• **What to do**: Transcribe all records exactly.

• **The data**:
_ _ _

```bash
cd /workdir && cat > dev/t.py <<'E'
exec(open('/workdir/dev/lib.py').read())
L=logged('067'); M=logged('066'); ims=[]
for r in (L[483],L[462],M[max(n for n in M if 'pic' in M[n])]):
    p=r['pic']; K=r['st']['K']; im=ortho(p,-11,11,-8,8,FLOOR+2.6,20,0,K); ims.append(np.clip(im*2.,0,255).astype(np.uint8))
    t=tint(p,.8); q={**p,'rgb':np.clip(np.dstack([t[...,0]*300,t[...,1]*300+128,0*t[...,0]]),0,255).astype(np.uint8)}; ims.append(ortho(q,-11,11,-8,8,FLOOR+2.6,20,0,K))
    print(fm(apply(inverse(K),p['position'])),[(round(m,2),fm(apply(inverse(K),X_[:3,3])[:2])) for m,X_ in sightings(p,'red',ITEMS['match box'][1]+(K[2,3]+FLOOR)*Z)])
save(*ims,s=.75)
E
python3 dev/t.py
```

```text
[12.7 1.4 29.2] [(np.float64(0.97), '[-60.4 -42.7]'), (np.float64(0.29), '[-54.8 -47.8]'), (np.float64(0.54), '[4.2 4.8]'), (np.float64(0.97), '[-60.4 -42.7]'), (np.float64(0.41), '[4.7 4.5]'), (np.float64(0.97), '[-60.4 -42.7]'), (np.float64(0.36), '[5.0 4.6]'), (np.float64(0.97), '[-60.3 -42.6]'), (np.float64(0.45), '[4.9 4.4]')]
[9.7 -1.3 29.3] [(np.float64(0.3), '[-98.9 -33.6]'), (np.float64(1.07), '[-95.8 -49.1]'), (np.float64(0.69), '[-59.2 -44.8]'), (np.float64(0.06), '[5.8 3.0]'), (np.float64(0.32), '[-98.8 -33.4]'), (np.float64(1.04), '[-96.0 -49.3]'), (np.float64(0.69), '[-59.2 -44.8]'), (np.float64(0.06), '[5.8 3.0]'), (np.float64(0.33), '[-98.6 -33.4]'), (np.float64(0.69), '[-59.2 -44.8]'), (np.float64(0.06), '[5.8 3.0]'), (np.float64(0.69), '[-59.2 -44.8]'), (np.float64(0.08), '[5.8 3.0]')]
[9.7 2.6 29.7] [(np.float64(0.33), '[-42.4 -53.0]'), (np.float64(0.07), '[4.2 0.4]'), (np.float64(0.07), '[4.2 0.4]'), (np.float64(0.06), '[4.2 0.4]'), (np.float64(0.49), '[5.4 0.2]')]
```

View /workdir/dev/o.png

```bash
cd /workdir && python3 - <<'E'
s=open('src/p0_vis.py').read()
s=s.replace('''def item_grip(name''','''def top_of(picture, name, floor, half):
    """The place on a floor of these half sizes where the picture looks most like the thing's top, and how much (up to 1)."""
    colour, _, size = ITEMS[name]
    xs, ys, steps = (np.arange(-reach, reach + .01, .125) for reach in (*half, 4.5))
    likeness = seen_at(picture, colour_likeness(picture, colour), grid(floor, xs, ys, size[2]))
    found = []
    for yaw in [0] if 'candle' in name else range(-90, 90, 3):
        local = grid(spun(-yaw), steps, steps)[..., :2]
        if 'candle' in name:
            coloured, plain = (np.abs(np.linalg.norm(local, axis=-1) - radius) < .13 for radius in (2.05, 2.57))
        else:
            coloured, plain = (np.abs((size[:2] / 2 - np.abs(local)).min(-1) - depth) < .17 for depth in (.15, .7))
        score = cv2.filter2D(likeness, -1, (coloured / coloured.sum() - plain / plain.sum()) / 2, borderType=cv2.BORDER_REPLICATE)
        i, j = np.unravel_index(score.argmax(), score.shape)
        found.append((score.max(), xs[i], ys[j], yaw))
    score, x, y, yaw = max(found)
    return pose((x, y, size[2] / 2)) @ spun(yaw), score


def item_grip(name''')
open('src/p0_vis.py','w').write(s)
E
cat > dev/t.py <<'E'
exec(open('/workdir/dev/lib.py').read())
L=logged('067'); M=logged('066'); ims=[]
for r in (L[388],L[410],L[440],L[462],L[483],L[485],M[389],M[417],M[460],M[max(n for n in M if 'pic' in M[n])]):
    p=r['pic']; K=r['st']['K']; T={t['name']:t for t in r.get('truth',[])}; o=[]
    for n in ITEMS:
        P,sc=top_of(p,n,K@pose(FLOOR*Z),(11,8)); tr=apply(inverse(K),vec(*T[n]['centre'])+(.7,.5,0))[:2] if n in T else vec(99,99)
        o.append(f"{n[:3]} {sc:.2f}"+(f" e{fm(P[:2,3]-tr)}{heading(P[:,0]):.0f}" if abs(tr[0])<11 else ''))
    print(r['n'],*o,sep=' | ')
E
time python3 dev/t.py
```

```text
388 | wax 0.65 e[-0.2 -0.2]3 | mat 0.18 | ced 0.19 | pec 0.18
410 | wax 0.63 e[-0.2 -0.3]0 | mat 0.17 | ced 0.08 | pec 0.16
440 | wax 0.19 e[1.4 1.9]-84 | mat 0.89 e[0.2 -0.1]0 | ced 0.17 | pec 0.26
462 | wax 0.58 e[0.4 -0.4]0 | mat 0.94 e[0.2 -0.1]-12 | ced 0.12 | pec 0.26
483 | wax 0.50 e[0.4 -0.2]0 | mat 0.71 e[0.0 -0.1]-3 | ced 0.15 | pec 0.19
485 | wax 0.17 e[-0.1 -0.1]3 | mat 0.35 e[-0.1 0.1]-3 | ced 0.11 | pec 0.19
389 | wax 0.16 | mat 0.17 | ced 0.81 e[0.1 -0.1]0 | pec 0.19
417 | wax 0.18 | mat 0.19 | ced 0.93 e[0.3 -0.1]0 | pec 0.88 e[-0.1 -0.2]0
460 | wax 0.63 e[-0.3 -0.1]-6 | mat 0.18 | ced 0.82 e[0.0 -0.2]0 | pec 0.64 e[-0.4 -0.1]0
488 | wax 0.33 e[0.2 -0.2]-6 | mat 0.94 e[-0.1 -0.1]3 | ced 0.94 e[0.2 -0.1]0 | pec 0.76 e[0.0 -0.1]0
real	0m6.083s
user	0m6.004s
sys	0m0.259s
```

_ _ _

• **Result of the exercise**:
```bash
cd /workdir && cat > dev/t.py <<'E'
exec(open('/workdir/dev/lib.py').read())
L=logged('067'); M=logged('066'); ims=[]
for r in (L[483],L[462],M[max(n for n in M if 'pic' in M[n])]):
    p=r['pic']; K=r['st']['K']; im=ortho(p,-11,11,-8,8,FLOOR+2.6,20,0,K); ims.append(np.clip(im*2.,0,255).astype(np.uint8))
    t=tint(p,.8); q={**p,'rgb':np.clip(np.dstack([t[...,0]*300,t[...,1]*300+128,0*t[...,0]]),0,255).astype(np.uint8)}; ims.append(ortho(q,-11,11,-8,8,FLOOR+2.6,20,0,K))
    print(fm(apply(inverse(K),p['position'])),[(round(m,2),fm(apply(inverse(K),X_[:3,3])[:2])) for m,X_ in sightings(p,'red',ITEMS['match box'][1]+(K[2,3]+FLOOR)*Z)])
save(*ims,s=.75)
E
python3 dev/t.py
```

```text
[12.7 1.4 29.2] [(np.float64(0.97), '[-60.4 -42.7]'), (np.float64(0.29), '[-54.8 -47.8]'), (np.float64(0.54), '[4.2 4.8]'), (np.float64(0.97), '[-60.4 -42.7]'), (np.float64(0.41), '[4.7 4.5]'), (np.float64(0.97), '[-60.4 -42.7]'), (np.float64(0.36), '[5.0 4.6]'), (np.float64(0.97), '[-60.3 -42.6]'), (np.float64(0.45), '[4.9 4.4]')]
[9.7 -1.3 29.3] [(np.float64(0.3), '[-98.9 -33.6]'), (np.float64(1.07), '[-95.8 -49.1]'), (np.float64(0.69), '[-59.2 -44.8]'), (np.float64(0.06), '[5.8 3.0]'), (np.float64(0.32), '[-98.8 -33.4]'), (np.float64(1.04), '[-96.0 -49.3]'), (np.float64(0.69), '[-59.2 -44.8]'), (np.float64(0.06), '[5.8 3.0]'), (np.float64(0.33), '[-98.6 -33.4]'), (np.float64(0.69), '[-59.2 -44.8]'), (np.float64(0.06), '[5.8 3.0]'), (np.float64(0.69), '[-59.2 -44.8]'), (np.float64(0.08), '[5.8 3.0]')]
[9.7 2.6 29.7] [(np.float64(0.33), '[-42.4 -53.0]'), (np.float64(0.07), '[4.2 0.4]'), (np.float64(0.07), '[4.2 0.4]'), (np.float64(0.06), '[4.2 0.4]'), (np.float64(0.49), '[5.4 0.2]')]
```

View /workdir/dev/o.png

```bash
cd /workdir && python3 - <<'E'
s=open('src/p0_vis.py').read()
s=s.replace('''def item_grip(name''','''def top_of(picture, name, floor, half):
    """The place on a floor of these half sizes where the picture looks most like the thing's top, and how much (up to 1)."""
    colour, _, size = ITEMS[name]
    xs, ys, steps = (np.arange(-reach, reach + .01, .125) for reach in (*half, 4.5))
    likeness = seen_at(picture, colour_likeness(picture, colour), grid(floor, xs, ys, size[2]))
    found = []
    for yaw in [0] if 'candle' in name else range(-90, 90, 3):
        local = grid(spun(-yaw), steps, steps)[..., :2]
        if 'candle' in name:
            coloured, plain = (np.abs(np.linalg.norm(local, axis=-1) - radius) < .13 for radius in (2.05, 2.57))
        else:
            coloured, plain = (np.abs((size[:2] / 2 - np.abs(local)).min(-1) - depth) < .17 for depth in (.15, .7))
        score = cv2.filter2D(likeness, -1, (coloured / coloured.sum() - plain / plain.sum()) / 2, borderType=cv2.BORDER_REPLICATE)
        i, j = np.unravel_index(score.argmax(), score.shape)
        found.append((score.max(), xs[i], ys[j], yaw))
    score, x, y, yaw = max(found)
    return pose((x, y, size[2] / 2)) @ spun(yaw), score


def item_grip(name''')
open('src/p0_vis.py','w').write(s)
E
cat > dev/t.py <<'E'
exec(open('/workdir/dev/lib.py').read())
L=logged('067'); M=logged('066'); ims=[]
for r in (L[388],L[410],L[440],L[462],L[483],L[485],M[389],M[417],M[460],M[max(n for n in M if 'pic' in M[n])]):
    p=r['pic']; K=r['st']['K']; T={t['name']:t for t in r.get('truth',[])}; o=[]
    for n in ITEMS:
        P,sc=top_of(p,n,K@pose(FLOOR*Z),(11,8)); tr=apply(inverse(K),vec(*T[n]['centre'])+(.7,.5,0))[:2] if n in T else vec(99,99)
        o.append(f"{n[:3]} {sc:.2f}"+(f" e{fm(P[:2,3]-tr)}{heading(P[:,0]):.0f}" if abs(tr[0])<11 else ''))
    print(r['n'],*o,sep=' | ')
E
time python3 dev/t.py
```

```text
388 | wax 0.65 e[-0.2 -0.2]3 | mat 0.18 | ced 0.19 | pec 0.18
410 | wax 0.63 e[-0.2 -0.3]0 | mat 0.17 | ced 0.08 | pec 0.16
440 | wax 0.19 e[1.4 1.9]-84 | mat 0.89 e[0.2 -0.1]0 | ced 0.17 | pec 0.26
462 | wax 0.58 e[0.4 -0.4]0 | mat 0.94 e[0.2 -0.1]-12 | ced 0.12 | pec 0.26
483 | wax 0.50 e[0.4 -0.2]0 | mat 0.71 e[0.0 -0.1]-3 | ced 0.15 | pec 0.19
485 | wax 0.17 e[-0.1 -0.1]3 | mat 0.35 e[-0.1 0.1]-3 | ced 0.11 | pec 0.19
389 | wax 0.16 | mat 0.17 | ced 0.81 e[0.1 -0.1]0 | pec 0.19
417 | wax 0.18 | mat 0.19 | ced 0.93 e[0.3 -0.1]0 | pec 0.88 e[-0.1 -0.2]0
460 | wax 0.63 e[-0.3 -0.1]-6 | mat 0.18 | ced 0.82 e[0.0 -0.2]0 | pec 0.64 e[-0.4 -0.1]0
488 | wax 0.33 e[0.2 -0.2]-6 | mat 0.94 e[-0.1 -0.1]3 | ced 0.94 e[0.2 -0.1]0 | pec 0.76 e[0.0 -0.1]0
real	0m6.083s
user	0m6.004s
sys	0m0.259s
```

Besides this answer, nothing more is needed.